At the time Fast Money’s Joe Terranova revealed that the recent spike stemmed from a hedge fund that was forced into covering a short position. (In other words they essentially had to buy oil contracts no matter the price ahead of expirations.)
But the volume of contracts traded Monday suggested to Terranovoa that the spike would not last. And he was right.
It’s not the same as what happened earlier in the year when oil surged over $140. “During May and June investors were chasing the one thing that was working, and that one thing was energy,” he says.
Now that the specific catalyst (short covering) has been removed from the equation, how should you play oil?
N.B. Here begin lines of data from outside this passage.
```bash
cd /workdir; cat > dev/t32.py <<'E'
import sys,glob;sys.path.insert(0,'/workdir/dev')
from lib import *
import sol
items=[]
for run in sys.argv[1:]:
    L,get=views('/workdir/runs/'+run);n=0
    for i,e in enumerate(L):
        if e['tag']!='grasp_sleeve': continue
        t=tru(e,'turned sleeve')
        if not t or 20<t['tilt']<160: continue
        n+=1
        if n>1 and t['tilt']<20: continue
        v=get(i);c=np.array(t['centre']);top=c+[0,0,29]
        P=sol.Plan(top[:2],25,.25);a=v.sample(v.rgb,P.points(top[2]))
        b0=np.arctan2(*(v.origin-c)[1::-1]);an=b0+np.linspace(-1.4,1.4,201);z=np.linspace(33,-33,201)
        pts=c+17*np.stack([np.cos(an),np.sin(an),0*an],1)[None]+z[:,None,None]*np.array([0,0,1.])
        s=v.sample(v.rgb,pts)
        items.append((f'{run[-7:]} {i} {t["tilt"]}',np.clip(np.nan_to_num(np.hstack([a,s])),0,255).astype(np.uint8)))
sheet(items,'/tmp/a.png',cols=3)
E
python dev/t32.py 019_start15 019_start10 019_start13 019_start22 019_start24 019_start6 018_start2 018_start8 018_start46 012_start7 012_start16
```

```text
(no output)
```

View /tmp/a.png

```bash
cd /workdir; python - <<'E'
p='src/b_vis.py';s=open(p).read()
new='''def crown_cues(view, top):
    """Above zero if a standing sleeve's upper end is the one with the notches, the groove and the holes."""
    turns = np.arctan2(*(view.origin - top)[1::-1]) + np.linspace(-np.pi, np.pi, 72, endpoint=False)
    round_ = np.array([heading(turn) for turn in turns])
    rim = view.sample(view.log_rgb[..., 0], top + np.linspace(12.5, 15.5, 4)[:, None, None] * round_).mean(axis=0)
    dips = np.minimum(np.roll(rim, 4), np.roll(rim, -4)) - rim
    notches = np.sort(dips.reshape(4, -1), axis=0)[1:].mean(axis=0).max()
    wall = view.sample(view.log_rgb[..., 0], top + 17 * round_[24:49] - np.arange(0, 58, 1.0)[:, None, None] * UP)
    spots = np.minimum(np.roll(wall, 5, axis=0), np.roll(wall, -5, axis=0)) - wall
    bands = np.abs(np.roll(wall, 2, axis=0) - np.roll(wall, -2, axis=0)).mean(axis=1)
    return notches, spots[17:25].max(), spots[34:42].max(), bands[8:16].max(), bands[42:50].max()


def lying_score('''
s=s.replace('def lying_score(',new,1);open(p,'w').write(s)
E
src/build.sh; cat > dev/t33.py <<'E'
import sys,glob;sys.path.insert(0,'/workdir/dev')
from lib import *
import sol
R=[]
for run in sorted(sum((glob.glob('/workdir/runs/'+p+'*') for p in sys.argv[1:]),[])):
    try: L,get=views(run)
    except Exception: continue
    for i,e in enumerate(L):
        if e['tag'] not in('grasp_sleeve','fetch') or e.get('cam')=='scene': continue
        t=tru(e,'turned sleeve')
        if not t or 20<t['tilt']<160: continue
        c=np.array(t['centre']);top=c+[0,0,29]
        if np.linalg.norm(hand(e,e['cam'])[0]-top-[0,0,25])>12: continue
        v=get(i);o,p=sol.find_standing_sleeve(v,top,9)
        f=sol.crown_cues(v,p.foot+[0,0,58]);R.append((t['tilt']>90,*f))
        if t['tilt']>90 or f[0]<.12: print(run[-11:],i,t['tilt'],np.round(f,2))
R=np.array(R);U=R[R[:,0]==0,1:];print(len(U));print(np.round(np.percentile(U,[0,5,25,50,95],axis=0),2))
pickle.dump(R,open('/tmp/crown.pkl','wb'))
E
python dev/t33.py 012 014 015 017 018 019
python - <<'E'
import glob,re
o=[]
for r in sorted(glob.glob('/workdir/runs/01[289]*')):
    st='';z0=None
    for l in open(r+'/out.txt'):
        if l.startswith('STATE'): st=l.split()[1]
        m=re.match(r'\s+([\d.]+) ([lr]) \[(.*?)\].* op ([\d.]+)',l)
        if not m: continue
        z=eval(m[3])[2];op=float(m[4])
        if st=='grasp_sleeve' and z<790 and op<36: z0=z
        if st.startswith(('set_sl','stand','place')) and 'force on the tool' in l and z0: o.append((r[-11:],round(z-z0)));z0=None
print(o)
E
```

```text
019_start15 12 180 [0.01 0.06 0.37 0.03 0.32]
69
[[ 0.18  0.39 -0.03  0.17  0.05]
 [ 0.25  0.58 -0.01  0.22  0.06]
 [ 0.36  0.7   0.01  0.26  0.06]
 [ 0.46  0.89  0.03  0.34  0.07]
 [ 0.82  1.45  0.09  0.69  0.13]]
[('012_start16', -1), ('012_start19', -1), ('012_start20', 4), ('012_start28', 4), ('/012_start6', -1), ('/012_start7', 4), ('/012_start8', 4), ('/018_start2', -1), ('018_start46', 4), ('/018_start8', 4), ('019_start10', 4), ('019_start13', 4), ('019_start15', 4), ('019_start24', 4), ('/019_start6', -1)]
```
“You ought to own oil," Terranova counsels. "The fundamental supply story is in tact. I expect oil to trade between $85 to $115. If it gets down $95 I’m a buyer and if it gets up to $110 I’d take some off the table. Often time on Fast Money Terranova will recommend playing the space with the United States Oil Fund .
And if you want a more complex trade you might also want to keep an eye on “reformulated gasoline inventories” which will be released Wednesday. “It seems like the industry is working off inventory,” Terranova says. If so, that could be bullish for the refiners.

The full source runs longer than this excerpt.